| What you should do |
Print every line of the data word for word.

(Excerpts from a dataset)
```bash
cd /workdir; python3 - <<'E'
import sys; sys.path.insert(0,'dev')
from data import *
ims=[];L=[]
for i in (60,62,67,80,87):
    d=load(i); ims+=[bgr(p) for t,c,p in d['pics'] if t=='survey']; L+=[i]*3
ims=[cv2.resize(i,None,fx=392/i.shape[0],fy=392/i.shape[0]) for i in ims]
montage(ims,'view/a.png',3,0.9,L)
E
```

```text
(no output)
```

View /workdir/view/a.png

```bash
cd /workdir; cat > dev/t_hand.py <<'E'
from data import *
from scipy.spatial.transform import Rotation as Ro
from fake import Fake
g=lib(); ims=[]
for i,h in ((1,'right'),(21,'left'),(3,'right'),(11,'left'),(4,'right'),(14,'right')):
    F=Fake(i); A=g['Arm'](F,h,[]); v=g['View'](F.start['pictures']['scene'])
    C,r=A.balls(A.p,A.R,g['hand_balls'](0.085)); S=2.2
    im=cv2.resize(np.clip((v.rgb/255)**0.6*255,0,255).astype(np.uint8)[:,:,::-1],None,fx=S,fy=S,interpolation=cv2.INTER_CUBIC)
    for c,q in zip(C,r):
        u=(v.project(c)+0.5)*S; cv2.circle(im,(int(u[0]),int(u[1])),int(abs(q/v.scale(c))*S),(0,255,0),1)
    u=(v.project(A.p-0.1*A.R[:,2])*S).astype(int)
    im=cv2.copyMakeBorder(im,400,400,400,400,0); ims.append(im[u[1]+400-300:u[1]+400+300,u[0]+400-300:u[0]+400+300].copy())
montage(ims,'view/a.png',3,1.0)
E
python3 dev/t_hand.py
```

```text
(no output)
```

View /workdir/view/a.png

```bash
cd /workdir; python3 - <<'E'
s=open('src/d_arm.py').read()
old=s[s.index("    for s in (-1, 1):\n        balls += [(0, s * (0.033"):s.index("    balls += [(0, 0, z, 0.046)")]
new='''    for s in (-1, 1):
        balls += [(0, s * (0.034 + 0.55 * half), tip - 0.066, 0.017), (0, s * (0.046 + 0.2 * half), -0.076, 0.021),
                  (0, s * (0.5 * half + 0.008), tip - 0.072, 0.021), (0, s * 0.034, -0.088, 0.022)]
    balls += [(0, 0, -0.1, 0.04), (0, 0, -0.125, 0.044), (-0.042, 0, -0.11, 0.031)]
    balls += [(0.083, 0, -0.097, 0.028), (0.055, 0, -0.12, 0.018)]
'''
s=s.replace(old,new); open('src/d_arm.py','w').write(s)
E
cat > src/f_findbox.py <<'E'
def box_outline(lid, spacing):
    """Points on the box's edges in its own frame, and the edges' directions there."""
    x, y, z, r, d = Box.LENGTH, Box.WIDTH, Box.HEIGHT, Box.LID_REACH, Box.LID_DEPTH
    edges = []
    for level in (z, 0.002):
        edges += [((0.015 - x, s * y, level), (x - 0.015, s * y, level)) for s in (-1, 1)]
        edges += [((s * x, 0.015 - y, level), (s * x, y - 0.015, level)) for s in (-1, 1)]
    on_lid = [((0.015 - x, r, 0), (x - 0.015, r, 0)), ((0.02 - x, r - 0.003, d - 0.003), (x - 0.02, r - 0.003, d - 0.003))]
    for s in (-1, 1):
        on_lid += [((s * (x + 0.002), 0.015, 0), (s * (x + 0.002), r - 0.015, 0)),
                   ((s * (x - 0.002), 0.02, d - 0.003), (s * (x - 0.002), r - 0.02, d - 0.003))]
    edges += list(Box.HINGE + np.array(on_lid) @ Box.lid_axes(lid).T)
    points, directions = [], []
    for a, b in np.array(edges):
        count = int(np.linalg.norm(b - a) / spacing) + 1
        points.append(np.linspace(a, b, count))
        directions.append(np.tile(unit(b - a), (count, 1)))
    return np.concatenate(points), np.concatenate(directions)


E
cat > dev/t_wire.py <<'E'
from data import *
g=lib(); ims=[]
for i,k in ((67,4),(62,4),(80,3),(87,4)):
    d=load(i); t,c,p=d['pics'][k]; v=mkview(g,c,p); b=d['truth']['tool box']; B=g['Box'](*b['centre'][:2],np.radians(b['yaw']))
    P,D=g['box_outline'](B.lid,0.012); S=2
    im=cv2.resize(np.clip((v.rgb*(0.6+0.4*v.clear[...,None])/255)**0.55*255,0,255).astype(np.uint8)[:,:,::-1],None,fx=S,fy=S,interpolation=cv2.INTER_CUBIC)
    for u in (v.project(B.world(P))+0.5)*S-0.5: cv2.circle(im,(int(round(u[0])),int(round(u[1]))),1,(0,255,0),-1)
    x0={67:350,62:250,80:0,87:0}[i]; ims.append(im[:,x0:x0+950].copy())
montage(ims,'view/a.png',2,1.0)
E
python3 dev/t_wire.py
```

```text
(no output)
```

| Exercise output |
```bash
cd /workdir; python3 - <<'E'
import sys; sys.path.insert(0,'dev')
from data import *
ims=[];L=[]
for i in (60,62,67,80,87):
    d=load(i); ims+=[bgr(p) for t,c,p in d['pics'] if t=='survey']; L+=[i]*3
ims=[cv2.resize(i,None,fx=392/i.shape[0],fy=392/i.shape[0]) for i in ims]
montage(ims,'view/a.png',3,0.9,L)
E
```

```text
(no output)
```

View /workdir/view/a.png

```bash
cd /workdir; cat > dev/t_hand.py <<'E'
from data import *
from scipy.spatial.transform import Rotation as Ro
from fake import Fake
g=lib(); ims=[]
for i,h in ((1,'right'),(21,'left'),(3,'right'),(11,'left'),(4,'right'),(14,'right')):
    F=Fake(i); A=g['Arm'](F,h,[]); v=g['View'](F.start['pictures']['scene'])
    C,r=A.balls(A.p,A.R,g['hand_balls'](0.085)); S=2.2
    im=cv2.resize(np.clip((v.rgb/255)**0.6*255,0,255).astype(np.uint8)[:,:,::-1],None,fx=S,fy=S,interpolation=cv2.INTER_CUBIC)
    for c,q in zip(C,r):
        u=(v.project(c)+0.5)*S; cv2.circle(im,(int(u[0]),int(u[1])),int(abs(q/v.scale(c))*S),(0,255,0),1)
    u=(v.project(A.p-0.1*A.R[:,2])*S).astype(int)
    im=cv2.copyMakeBorder(im,400,400,400,400,0); ims.append(im[u[1]+400-300:u[1]+400+300,u[0]+400-300:u[0]+400+300].copy())
montage(ims,'view/a.png',3,1.0)
E
python3 dev/t_hand.py
```

```text
(no output)
```

View /workdir/view/a.png

```bash
cd /workdir; python3 - <<'E'
s=open('src/d_arm.py').read()
old=s[s.index("    for s in (-1, 1):\n        balls += [(0, s * (0.033"):s.index("    balls += [(0, 0, z, 0.046)")]
new='''    for s in (-1, 1):
        balls += [(0, s * (0.034 + 0.55 * half), tip - 0.066, 0.017), (0, s * (0.046 + 0.2 * half), -0.076, 0.021),
                  (0, s * (0.5 * half + 0.008), tip - 0.072, 0.021), (0, s * 0.034, -0.088, 0.022)]
    balls += [(0, 0, -0.1, 0.04), (0, 0, -0.125, 0.044), (-0.042, 0, -0.11, 0.031)]
    balls += [(0.083, 0, -0.097, 0.028), (0.055, 0, -0.12, 0.018)]
'''
s=s.replace(old,new); open('src/d_arm.py','w').write(s)
E
cat > src/f_findbox.py <<'E'
def box_outline(lid, spacing):
    """Points on the box's edges in its own frame, and the edges' directions there."""
    x, y, z, r, d = Box.LENGTH, Box.WIDTH, Box.HEIGHT, Box.LID_REACH, Box.LID_DEPTH
    edges = []
    for level in (z, 0.002):
        edges += [((0.015 - x, s * y, level), (x - 0.015, s * y, level)) for s in (-1, 1)]
        edges += [((s * x, 0.015 - y, level), (s * x, y - 0.015, level)) for s in (-1, 1)]
    on_lid = [((0.015 - x, r, 0), (x - 0.015, r, 0)), ((0.02 - x, r - 0.003, d - 0.003), (x - 0.02, r - 0.003, d - 0.003))]
    for s in (-1, 1):
        on_lid += [((s * (x + 0.002), 0.015, 0), (s * (x + 0.002), r - 0.015, 0)),
                   ((s * (x - 0.002), 0.02, d - 0.003), (s * (x - 0.002), r - 0.02, d - 0.003))]
    edges += list(Box.HINGE + np.array(on_lid) @ Box.lid_axes(lid).T)
    points, directions = [], []
    for a, b in np.array(edges):
        count = int(np.linalg.norm(b - a) / spacing) + 1
        points.append(np.linspace(a, b, count))
        directions.append(np.tile(unit(b - a), (count, 1)))
    return np.concatenate(points), np.concatenate(directions)


E
cat > dev/t_wire.py <<'E'
from data import *
g=lib(); ims=[]
for i,k in ((67,4),(62,4),(80,3),(87,4)):
    d=load(i); t,c,p=d['pics'][k]; v=mkview(g,c,p); b=d['truth']['tool box']; B=g['Box'](*b['centre'][:2],np.radians(b['yaw']))
    P,D=g['box_outline'](B.lid,0.012); S=2
    im=cv2.resize(np.clip((v.rgb*(0.6+0.4*v.clear[...,None])/255)**0.55*255,0,255).astype(np.uint8)[:,:,::-1],None,fx=S,fy=S,interpolation=cv2.INTER_CUBIC)
    for u in (v.project(B.world(P))+0.5)*S-0.5: cv2.circle(im,(int(round(u[0])),int(round(u[1]))),1,(0,255,0),-1)
    x0={67:350,62:250,80:0,87:0}[i]; ims.append(im[:,x0:x0+950].copy())
montage(ims,'view/a.png',2,1.0)
E
python3 dev/t_wire.py
```

```text
(no output)
```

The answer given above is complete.